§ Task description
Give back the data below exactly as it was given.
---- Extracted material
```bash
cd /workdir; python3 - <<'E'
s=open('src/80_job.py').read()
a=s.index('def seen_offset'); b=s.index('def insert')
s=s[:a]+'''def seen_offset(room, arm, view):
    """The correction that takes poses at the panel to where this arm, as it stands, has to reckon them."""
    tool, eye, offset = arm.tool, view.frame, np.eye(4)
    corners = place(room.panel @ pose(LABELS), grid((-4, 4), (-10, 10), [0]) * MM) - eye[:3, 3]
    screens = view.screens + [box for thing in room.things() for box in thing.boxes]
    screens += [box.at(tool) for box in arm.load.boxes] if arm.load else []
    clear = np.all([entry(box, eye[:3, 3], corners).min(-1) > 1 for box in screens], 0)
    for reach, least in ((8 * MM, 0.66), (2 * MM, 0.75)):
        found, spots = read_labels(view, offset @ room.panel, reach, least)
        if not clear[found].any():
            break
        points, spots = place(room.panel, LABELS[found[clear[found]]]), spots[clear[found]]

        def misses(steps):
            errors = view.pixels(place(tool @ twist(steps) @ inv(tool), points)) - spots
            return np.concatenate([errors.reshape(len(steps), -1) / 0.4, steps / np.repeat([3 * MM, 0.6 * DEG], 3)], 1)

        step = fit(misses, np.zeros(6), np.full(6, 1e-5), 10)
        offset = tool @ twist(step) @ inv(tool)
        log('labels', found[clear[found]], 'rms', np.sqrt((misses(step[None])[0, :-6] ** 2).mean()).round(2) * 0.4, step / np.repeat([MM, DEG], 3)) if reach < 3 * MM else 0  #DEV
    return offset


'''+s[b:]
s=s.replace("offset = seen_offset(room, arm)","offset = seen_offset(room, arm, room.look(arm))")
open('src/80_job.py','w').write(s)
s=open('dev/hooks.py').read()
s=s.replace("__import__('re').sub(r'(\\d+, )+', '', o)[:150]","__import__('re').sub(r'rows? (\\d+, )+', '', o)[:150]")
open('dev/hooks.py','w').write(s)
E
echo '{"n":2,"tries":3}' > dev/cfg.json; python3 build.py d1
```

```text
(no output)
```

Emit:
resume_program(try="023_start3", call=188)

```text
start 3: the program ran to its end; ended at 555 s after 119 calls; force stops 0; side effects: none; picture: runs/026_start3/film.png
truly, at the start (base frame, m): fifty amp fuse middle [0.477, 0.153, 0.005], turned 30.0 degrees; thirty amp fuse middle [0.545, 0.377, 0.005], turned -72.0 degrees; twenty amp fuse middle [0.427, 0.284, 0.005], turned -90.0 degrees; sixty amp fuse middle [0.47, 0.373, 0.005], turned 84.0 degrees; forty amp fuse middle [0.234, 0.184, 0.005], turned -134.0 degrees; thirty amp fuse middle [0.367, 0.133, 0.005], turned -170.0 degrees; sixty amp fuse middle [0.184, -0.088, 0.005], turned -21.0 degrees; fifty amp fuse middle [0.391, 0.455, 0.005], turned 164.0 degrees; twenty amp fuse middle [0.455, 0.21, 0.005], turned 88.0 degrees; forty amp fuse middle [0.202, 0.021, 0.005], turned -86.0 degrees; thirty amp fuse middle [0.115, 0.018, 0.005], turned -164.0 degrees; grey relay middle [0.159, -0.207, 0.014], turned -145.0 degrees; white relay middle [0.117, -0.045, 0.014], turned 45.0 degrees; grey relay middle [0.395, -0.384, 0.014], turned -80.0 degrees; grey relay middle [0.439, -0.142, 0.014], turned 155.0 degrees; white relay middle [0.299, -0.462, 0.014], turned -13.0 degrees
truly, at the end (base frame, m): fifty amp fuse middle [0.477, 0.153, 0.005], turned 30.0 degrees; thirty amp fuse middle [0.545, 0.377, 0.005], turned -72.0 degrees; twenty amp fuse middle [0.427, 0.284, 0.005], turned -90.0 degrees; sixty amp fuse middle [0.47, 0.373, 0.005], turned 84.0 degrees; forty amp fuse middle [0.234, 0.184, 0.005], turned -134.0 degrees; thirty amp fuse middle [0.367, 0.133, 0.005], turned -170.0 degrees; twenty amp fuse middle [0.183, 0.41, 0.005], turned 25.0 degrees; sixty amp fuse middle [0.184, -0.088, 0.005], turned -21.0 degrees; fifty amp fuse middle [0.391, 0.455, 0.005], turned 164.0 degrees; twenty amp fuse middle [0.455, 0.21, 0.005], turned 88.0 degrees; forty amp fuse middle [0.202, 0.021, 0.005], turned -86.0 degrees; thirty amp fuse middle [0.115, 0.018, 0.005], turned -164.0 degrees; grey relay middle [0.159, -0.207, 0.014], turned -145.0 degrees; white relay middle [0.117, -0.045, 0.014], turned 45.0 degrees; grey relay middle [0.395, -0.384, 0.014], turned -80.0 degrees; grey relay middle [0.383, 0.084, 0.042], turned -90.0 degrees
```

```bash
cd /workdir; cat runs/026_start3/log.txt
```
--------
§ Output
```bash
cd /workdir; python3 - <<'E'
s=open('src/80_job.py').read()
a=s.index('def seen_offset'); b=s.index('def insert')
s=s[:a]+'''def seen_offset(room, arm, view):
    """The correction that takes poses at the panel to where this arm, as it stands, has to reckon them."""
    tool, eye, offset = arm.tool, view.frame, np.eye(4)
    corners = place(room.panel @ pose(LABELS), grid((-4, 4), (-10, 10), [0]) * MM) - eye[:3, 3]
    screens = view.screens + [box for thing in room.things() for box in thing.boxes]
    screens += [box.at(tool) for box in arm.load.boxes] if arm.load else []
    clear = np.all([entry(box, eye[:3, 3], corners).min(-1) > 1 for box in screens], 0)
    for reach, least in ((8 * MM, 0.66), (2 * MM, 0.75)):
        found, spots = read_labels(view, offset @ room.panel, reach, least)
        if not clear[found].any():
            break
        points, spots = place(room.panel, LABELS[found[clear[found]]]), spots[clear[found]]

        def misses(steps):
            errors = view.pixels(place(tool @ twist(steps) @ inv(tool), points)) - spots
            return np.concatenate([errors.reshape(len(steps), -1) / 0.4, steps / np.repeat([3 * MM, 0.6 * DEG], 3)], 1)

        step = fit(misses, np.zeros(6), np.full(6, 1e-5), 10)
        offset = tool @ twist(step) @ inv(tool)
        log('labels', found[clear[found]], 'rms', np.sqrt((misses(step[None])[0, :-6] ** 2).mean()).round(2) * 0.4, step / np.repeat([MM, DEG], 3)) if reach < 3 * MM else 0  #DEV
    return offset


'''+s[b:]
s=s.replace("offset = seen_offset(room, arm)","offset = seen_offset(room, arm, room.look(arm))")
open('src/80_job.py','w').write(s)
s=open('dev/hooks.py').read()
s=s.replace("__import__('re').sub(r'(\\d+, )+', '', o)[:150]","__import__('re').sub(r'rows? (\\d+, )+', '', o)[:150]")
open('dev/hooks.py','w').write(s)
E
echo '{"n":2,"tries":3}' > dev/cfg.json; python3 build.py d1
```

```text
(no output)
```

Emit:
resume_program(try="023_start3", call=188)

```text
start 3: the program ran to its end; ended at 555 s after 119 calls; force stops 0; side effects: none; picture: runs/026_start3/film.png
truly, at the start (base frame, m): fifty amp fuse middle [0.477, 0.153, 0.005], turned 30.0 degrees; thirty amp fuse middle [0.545, 0.377, 0.005], turned -72.0 degrees; twenty amp fuse middle [0.427, 0.284, 0.005], turned -90.0 degrees; sixty amp fuse middle [0.47, 0.373, 0.005], turned 84.0 degrees; forty amp fuse middle [0.234, 0.184, 0.005], turned -134.0 degrees; thirty amp fuse middle [0.367, 0.133, 0.005], turned -170.0 degrees; sixty amp fuse middle [0.184, -0.088, 0.005], turned -21.0 degrees; fifty amp fuse middle [0.391, 0.455, 0.005], turned 164.0 degrees; twenty amp fuse middle [0.455, 0.21, 0.005], turned 88.0 degrees; forty amp fuse middle [0.202, 0.021, 0.005], turned -86.0 degrees; thirty amp fuse middle [0.115, 0.018, 0.005], turned -164.0 degrees; grey relay middle [0.159, -0.207, 0.014], turned -145.0 degrees; white relay middle [0.117, -0.045, 0.014], turned 45.0 degrees; grey relay middle [0.395, -0.384, 0.014], turned -80.0 degrees; grey relay middle [0.439, -0.142, 0.014], turned 155.0 degrees; white relay middle [0.299, -0.462, 0.014], turned -13.0 degrees
truly, at the end (base frame, m): fifty amp fuse middle [0.477, 0.153, 0.005], turned 30.0 degrees; thirty amp fuse middle [0.545, 0.377, 0.005], turned -72.0 degrees; twenty amp fuse middle [0.427, 0.284, 0.005], turned -90.0 degrees; sixty amp fuse middle [0.47, 0.373, 0.005], turned 84.0 degrees; forty amp fuse middle [0.234, 0.184, 0.005], turned -134.0 degrees; thirty amp fuse middle [0.367, 0.133, 0.005], turned -170.0 degrees; twenty amp fuse middle [0.183, 0.41, 0.005], turned 25.0 degrees; sixty amp fuse middle [0.184, -0.088, 0.005], turned -21.0 degrees; fifty amp fuse middle [0.391, 0.455, 0.005], turned 164.0 degrees; twenty amp fuse middle [0.455, 0.21, 0.005], turned 88.0 degrees; forty amp fuse middle [0.202, 0.021, 0.005], turned -86.0 degrees; thirty amp fuse middle [0.115, 0.018, 0.005], turned -164.0 degrees; grey relay middle [0.159, -0.207, 0.014], turned -145.0 degrees; white relay middle [0.117, -0.045, 0.014], turned 45.0 degrees; grey relay middle [0.395, -0.384, 0.014], turned -80.0 degrees; grey relay middle [0.383, 0.084, 0.042], turned -90.0 degrees
```

```bash
cd /workdir; cat runs/026_start3/log.txt
```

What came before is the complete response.